This basically a copy of an earlier answer of mine, mutatis mutandis:
It's not free itself that depends on liblzma. Use lddtree from pax-utils (sudo apt install pax-utils) to see the dependency tree:
# lddtree $(command -v free)
free => /usr/bin/free (interpreter => /lib/ld-linux-aarch64.so.1)
libprocps.so.8 => /lib/aarch64-linux-gnu/libprocps.so.8
libsystemd.so.0 => /lib/aarch64-linux-gnu/libsystemd.so.0
liblzma.so.5 => /lib/aarch64-linux-gnu/liblzma.so.5
libzstd.so.1 => /lib/aarch64-linux-gnu/libzstd.so.1
liblz4.so.1 => /lib/aarch64-linux-gnu/liblz4.so.1
libcap.so.2 => /lib/aarch64-linux-gnu/libcap.so.2
libgcrypt.so.20 => /lib/aarch64-linux-gnu/libgcrypt.so.20
libgpg-error.so.0 => /lib/aarch64-linux-gnu/libgpg-error.so.0
libc.so.6 => /lib/aarch64-linux-gnu/libc.so.6
ld-linux-aarch64.so.1 => /lib/ld-linux-aarch64.so.1
ldd shows all shared libraries that the file links to, including indirect dependencies.

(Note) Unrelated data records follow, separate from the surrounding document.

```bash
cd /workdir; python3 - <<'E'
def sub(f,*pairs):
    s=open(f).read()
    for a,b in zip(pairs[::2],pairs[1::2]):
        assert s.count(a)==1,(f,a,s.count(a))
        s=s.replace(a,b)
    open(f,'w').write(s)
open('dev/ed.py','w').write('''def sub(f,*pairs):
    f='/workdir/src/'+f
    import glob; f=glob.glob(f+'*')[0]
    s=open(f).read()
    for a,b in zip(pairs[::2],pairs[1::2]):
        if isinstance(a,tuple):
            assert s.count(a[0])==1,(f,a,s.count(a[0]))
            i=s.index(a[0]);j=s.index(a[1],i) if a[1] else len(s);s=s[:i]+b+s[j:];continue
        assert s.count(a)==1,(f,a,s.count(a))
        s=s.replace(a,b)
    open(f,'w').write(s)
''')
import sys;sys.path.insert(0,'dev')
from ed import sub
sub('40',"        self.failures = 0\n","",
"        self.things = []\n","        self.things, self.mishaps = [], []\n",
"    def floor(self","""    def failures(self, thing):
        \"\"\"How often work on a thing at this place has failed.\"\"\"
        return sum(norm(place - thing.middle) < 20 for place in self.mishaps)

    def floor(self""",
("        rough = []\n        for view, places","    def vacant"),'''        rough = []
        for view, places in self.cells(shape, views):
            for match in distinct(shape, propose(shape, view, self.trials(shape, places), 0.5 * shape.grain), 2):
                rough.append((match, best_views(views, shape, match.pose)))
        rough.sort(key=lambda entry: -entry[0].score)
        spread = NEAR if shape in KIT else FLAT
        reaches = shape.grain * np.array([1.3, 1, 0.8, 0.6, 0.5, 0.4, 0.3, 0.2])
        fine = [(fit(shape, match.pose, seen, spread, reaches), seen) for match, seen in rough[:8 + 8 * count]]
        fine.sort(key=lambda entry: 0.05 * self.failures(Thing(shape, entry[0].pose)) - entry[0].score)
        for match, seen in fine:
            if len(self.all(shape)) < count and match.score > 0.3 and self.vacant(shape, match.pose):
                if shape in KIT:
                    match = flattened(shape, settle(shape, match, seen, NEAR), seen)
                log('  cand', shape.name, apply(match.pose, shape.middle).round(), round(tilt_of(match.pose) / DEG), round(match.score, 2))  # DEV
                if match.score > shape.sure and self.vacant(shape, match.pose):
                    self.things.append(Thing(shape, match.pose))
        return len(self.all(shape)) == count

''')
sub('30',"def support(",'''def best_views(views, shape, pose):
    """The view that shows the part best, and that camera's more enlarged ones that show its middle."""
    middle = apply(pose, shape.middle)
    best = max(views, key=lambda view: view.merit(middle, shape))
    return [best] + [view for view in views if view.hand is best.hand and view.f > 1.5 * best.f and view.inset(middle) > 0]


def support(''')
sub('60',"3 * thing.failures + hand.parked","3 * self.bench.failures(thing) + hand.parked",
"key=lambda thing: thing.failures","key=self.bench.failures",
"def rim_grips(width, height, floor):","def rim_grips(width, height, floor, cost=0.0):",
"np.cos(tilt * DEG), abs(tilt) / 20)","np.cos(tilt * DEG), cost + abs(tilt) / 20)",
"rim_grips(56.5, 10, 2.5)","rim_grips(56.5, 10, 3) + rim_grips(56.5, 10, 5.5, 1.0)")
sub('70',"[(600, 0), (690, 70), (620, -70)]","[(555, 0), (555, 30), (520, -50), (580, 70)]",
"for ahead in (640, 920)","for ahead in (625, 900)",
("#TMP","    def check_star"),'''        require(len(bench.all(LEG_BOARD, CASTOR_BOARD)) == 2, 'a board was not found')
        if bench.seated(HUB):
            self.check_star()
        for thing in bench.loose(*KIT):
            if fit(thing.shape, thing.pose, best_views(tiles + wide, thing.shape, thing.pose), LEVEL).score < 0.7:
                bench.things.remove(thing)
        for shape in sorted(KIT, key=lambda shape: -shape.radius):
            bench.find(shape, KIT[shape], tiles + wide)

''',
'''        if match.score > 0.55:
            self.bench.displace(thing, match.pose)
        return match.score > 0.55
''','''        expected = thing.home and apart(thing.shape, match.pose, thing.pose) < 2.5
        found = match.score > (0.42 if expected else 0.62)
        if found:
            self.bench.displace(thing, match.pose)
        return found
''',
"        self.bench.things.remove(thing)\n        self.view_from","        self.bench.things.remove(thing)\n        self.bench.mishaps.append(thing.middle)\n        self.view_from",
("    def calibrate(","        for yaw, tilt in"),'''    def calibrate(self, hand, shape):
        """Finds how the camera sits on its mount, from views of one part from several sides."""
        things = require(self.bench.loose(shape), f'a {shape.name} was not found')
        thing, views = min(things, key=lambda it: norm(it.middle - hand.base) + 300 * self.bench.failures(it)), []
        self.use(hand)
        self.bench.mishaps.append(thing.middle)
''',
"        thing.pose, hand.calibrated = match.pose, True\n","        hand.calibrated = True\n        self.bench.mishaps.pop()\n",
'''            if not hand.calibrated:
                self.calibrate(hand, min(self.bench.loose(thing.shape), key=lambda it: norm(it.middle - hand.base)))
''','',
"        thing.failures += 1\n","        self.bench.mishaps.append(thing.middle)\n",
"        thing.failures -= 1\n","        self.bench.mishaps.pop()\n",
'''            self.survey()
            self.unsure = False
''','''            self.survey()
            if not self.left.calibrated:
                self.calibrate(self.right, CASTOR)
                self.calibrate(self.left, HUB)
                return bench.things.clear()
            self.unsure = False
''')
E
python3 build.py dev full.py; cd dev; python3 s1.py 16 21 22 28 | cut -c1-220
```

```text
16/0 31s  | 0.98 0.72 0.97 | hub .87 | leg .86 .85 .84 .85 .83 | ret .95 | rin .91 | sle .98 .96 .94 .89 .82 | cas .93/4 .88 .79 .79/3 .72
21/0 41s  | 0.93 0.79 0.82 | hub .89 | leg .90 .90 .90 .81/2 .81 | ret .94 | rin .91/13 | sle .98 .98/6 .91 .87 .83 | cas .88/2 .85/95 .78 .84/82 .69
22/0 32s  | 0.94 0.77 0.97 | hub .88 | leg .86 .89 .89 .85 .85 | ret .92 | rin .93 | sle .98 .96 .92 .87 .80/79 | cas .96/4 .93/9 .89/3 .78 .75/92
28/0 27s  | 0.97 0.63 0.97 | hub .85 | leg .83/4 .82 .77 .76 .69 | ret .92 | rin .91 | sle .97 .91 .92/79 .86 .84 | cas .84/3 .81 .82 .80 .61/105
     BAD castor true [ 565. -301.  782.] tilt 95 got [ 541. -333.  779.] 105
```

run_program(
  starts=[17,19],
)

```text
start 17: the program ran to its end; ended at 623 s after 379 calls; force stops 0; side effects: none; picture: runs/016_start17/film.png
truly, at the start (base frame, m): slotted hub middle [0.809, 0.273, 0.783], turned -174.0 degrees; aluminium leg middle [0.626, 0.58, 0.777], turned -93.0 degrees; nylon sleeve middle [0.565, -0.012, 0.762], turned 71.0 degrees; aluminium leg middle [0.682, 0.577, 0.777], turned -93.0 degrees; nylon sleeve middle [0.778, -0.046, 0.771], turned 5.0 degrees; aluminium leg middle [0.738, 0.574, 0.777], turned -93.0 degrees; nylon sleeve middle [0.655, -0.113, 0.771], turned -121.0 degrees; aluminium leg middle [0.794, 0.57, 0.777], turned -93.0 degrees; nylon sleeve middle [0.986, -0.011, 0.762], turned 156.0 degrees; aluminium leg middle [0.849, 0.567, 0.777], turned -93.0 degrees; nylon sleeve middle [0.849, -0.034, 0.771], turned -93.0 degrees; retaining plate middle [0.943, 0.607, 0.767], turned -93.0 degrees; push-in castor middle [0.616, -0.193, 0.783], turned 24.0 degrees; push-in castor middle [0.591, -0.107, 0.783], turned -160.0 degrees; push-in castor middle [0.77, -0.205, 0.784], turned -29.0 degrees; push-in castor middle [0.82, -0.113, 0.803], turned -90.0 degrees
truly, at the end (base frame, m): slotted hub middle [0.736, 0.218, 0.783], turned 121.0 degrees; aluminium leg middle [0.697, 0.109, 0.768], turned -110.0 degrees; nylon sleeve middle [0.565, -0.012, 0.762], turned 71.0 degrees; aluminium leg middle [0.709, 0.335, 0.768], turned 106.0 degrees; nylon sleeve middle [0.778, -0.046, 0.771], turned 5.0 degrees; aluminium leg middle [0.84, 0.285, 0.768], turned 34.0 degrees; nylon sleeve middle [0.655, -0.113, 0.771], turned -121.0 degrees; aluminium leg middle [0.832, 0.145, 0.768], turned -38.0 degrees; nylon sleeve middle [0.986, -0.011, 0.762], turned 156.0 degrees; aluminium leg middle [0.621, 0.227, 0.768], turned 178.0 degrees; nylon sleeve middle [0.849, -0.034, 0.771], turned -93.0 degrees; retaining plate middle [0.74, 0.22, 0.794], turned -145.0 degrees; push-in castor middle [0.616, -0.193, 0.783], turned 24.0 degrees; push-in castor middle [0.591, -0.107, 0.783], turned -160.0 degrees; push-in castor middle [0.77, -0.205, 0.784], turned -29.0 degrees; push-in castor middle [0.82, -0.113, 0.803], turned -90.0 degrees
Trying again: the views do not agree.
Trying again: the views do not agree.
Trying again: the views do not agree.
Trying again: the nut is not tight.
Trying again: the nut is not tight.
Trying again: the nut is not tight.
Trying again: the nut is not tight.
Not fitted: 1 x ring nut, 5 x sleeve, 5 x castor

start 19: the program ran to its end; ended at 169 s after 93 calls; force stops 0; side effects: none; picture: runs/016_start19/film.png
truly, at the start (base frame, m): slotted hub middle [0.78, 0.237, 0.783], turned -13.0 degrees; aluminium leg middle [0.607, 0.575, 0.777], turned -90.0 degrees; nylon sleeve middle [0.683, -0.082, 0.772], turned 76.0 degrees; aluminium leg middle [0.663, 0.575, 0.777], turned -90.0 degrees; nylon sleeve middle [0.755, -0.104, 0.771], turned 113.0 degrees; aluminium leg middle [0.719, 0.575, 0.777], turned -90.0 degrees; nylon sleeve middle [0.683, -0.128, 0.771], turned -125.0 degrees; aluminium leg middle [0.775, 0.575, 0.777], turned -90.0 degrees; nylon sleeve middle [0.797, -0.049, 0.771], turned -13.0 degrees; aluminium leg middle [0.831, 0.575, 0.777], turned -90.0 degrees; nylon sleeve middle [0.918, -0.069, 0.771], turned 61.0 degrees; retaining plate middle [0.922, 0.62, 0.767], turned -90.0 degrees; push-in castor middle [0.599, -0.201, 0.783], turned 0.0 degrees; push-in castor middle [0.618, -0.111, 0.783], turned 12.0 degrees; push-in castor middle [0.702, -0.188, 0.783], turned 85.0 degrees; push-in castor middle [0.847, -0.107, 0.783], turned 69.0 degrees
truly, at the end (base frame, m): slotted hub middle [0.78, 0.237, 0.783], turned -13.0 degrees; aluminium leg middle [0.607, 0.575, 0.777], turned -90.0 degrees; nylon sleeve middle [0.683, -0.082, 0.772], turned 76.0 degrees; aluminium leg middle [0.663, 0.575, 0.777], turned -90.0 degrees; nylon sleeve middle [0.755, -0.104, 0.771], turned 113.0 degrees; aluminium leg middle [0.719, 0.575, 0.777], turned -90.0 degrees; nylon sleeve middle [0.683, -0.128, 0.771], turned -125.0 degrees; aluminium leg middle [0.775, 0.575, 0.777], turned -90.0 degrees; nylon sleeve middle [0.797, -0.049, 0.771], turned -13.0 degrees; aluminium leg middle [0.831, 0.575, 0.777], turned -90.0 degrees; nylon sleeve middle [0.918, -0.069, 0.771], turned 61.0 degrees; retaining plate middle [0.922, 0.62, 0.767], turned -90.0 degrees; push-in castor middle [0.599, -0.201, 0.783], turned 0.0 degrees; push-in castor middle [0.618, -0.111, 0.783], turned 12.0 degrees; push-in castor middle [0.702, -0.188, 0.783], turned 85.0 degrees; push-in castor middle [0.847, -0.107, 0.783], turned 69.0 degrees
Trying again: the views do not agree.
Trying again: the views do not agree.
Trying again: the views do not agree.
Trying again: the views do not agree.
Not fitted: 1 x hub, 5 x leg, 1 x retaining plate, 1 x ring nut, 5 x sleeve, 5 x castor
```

free is from the procps collection of tools, and naturally these tools use a shared library for common functionality. Some of this functionality might be used by only some procps tools, though. In this case, ps and other tools support systemd-related constructs (e.g., ps can output the systemd unit of a process). So it links to the systemd library, which in turn brings in these compression libraries. (Not sure what systemd uses them for, maybe compressing core dump files or something like that.)
However, free doesn't seem to use any systemd-related functionality, AFAICT. (The source code is relatively simple, if you want to check it out.) It just happens to link to a library the links to a systemd library that links to several compression libraries.